Discussion in 'Lounge' started by bradders, Nov 1, 2013.

  1. The people that do not feel het urge to feel part of a group are ultra rare and require very secure surroundings.. for most , the individualisation of late, the dismantlement of local communities, the rise of the vituals ones and the increased selfreliance / freedom is more of a scrurge than a blessing. As being on oneself brings much more worries than bliss. as not many are happy with being responsible for everything in their lives. and few know the thin line / difference between being assertive and agressive... tribal instincs are integral part of who we are.
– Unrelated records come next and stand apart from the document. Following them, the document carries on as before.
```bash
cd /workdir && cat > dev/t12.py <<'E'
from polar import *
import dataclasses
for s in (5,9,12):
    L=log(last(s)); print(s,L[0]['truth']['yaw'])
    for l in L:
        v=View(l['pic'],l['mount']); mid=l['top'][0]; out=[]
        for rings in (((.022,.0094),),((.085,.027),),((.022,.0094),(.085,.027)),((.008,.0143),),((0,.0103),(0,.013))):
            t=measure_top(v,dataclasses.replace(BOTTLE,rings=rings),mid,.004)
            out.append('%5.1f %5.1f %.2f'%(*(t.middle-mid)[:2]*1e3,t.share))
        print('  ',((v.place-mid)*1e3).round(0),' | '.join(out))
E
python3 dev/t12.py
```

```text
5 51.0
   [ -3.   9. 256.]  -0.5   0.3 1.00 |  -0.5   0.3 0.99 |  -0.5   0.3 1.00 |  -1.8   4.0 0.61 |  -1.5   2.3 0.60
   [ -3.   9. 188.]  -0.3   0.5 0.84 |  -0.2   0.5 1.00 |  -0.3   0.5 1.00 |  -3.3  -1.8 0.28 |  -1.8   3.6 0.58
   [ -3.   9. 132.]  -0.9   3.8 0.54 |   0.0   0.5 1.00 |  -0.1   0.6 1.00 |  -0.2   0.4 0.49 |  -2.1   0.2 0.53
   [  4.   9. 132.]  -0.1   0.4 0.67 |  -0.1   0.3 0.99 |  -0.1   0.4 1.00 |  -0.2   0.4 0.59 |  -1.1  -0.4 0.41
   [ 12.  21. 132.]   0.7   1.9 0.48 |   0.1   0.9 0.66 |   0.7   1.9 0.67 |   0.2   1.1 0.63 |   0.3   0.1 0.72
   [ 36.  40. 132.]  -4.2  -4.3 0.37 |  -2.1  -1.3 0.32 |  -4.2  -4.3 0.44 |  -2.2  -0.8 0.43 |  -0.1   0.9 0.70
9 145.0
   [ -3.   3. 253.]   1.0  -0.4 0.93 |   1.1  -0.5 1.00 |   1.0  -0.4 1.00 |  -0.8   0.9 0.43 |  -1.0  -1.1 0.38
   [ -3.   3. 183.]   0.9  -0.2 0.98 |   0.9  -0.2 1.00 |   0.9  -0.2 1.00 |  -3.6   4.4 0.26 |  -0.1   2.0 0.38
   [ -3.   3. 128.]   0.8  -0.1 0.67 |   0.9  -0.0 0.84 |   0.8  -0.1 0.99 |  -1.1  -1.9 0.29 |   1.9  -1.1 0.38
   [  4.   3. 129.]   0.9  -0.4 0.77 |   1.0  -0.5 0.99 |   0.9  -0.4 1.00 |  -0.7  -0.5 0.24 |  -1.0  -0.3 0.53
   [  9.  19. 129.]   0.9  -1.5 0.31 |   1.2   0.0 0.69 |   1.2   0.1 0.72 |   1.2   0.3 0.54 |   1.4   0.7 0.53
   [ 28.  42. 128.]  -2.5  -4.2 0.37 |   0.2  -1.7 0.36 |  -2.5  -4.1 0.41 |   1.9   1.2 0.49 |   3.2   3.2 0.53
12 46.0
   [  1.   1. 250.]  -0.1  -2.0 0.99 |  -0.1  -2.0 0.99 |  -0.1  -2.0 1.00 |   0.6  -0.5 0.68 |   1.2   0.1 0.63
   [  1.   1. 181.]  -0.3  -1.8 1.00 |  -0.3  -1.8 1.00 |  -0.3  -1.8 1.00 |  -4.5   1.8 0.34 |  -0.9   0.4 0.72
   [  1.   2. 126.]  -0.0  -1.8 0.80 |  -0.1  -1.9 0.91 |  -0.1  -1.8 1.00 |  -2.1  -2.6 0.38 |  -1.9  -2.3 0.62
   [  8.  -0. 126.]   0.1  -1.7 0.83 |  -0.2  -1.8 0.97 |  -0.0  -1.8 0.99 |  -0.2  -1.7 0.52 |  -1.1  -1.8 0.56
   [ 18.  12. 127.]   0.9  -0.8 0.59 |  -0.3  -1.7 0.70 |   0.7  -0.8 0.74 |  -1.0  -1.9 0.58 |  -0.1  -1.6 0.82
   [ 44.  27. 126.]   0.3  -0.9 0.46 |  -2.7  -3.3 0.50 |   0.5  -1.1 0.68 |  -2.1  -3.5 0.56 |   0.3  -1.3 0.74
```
It's what gives security. it's how we evolved and it's why still today people will kill their own daughters and sisters just to make sure the family will not be rejected by the community. For us, this is barbarism, and still for them being rejected from the community is a far greater threat to their security and survival than standing up to these honor-killings. another example : take youths apart and most of them are good lads... put them in a group and you have a different animal... Just to show how strong this need for belonging is...
     
  2. More worries than bliss? Are you sure? I'm more than happy in the fact I live on my own and don't know my neighbours' names. Nor am I a member of any bike 'club' (do forums count?), religious sect or knitting circle. I have a wealth of friends I know where to find if I need a bit of company, but the rest of the time I'm completely comfortable going it alone. And I'm sure I'm not alone.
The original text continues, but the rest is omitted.